Sledgehammers, tables and chairs all found their way into the bout at some point, brutally wearing down both men. In the end, The Undertaker locked Triple H in Hell’s Gate, forcing The King of Kings to tap out. Though his Streak was still intact at 19-0, The Undertaker looked worse for wear. While Triple H was able to leave under his own power, The Phenom had to be carted off The Grandest Stage of Them All, a shocking first. — BOBBY MELOK
WWE Network: See what caused The Undertaker to get stretchered out at WrestleMania
Chris Jericho grew up idolizing Shawn Michaels. So when the two decorated Superstars locked up in Seattle at WrestleMania XIX, it was a meeting of similar styles in a bout that became the ace in a stacked deck of a card.
The perfect mix of technical mastery and main event-level appeal, Michaels and Jericho traded kip-ups and Superkicks in a fast-paced affair that saw HBK walk away with a big Show of Shows victory. Though their post-match hug was short-lived, their meeting at WrestleMania will go down as one of the true show stealers on The Grandest Stage of Them All. — ALEX GIANNINI
Mirror images: Watch Y2J take on his idol, HBK, on WWE Network
There was something in the air the night Daniel Bryan did the impossible at WrestleMania night in the Mercedes-Benz Superdome. Deemed a "B+ player" who didn't belong in the main event scene, let alone in a marquee position at the biggest show of the year, Bryan was met by a gatekeeper in the opening bout of WrestleMania 30 in the form of Triple H.
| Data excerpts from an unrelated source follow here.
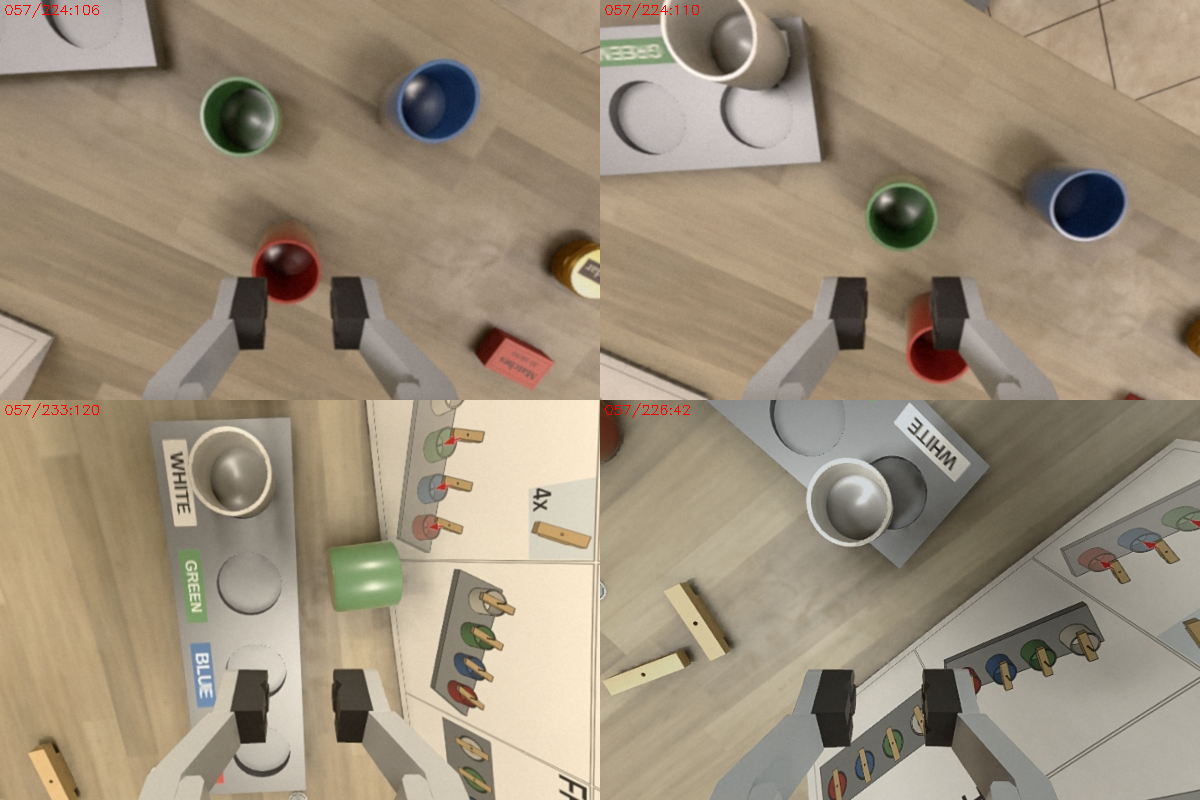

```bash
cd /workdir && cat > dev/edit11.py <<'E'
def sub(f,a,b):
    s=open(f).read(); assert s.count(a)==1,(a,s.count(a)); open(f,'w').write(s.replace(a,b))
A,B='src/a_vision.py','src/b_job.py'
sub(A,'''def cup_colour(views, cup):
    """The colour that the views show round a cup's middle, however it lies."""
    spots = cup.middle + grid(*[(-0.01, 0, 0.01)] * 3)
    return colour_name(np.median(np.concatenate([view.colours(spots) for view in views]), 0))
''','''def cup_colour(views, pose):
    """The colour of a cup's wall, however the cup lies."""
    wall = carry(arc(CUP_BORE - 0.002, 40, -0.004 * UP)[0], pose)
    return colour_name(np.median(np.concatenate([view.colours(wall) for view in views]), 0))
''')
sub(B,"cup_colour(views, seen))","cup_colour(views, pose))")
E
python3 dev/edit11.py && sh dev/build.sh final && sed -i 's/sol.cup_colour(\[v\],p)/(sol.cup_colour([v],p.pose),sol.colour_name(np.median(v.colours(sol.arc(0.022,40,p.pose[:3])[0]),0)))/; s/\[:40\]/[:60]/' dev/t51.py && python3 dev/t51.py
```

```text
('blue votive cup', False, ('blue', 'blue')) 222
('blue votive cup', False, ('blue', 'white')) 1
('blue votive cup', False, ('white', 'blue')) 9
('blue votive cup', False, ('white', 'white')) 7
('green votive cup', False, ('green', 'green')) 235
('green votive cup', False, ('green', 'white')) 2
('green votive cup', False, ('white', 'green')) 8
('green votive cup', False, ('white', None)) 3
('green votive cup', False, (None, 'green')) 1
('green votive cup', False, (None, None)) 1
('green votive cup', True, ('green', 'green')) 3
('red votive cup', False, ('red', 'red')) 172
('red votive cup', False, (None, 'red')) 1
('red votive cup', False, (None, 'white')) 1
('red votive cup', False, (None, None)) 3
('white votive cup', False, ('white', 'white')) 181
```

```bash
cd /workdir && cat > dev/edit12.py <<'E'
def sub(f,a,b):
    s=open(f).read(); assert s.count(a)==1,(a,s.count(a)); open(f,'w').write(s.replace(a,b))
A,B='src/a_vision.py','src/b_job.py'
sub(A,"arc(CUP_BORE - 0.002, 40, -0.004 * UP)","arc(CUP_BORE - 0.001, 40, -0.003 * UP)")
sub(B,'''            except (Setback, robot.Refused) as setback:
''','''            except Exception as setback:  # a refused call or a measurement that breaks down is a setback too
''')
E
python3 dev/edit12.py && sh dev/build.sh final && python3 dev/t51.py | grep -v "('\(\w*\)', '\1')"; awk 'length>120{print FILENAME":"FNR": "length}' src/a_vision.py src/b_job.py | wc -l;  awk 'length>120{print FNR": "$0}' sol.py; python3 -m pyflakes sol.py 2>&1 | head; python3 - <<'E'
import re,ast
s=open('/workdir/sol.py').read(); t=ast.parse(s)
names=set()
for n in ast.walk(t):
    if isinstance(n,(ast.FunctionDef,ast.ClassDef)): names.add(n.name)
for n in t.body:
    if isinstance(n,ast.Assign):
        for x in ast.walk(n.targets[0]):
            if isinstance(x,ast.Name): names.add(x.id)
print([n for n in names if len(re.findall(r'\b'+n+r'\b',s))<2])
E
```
The Game and Bryan battled back-and-forth — from ring and apron to barricade and announce table — throwing everything they had at one another. Fans worried if Bryan’s arm would give out every time the COO targeted the injured limb, all while Stephanie McMahon shrieked encouragement to her husband and insults to the supposed “B+ player.”
But Daniel Bryan would not be denied. After a Pedigree silenced the crowd, there was an eruption of joy when Bryan kicked out. When Bryan’s running knee connected with The Games’s face minutes later for the shocking victory, it became a special, practically euphoric, moment. It would only be topped when Bryan completed the miracle by capturing the WWE World Heavyweight Title in a Triple Threat Match against Randy Orton and Batista later that night. — MIKE MURPHY
Relive Bryan's triumph on WWE Network
You know when Jim Ross calls a match an instant classic before it even happens that the thing is gonna be good. The stakes were as high as possible here — following an edict from Mr. McMahon that Flair’s career would end the next time he lost a match, the “Nature Boy” handpicked HBK as his prospective final foe on The Grandest Stage of Them All.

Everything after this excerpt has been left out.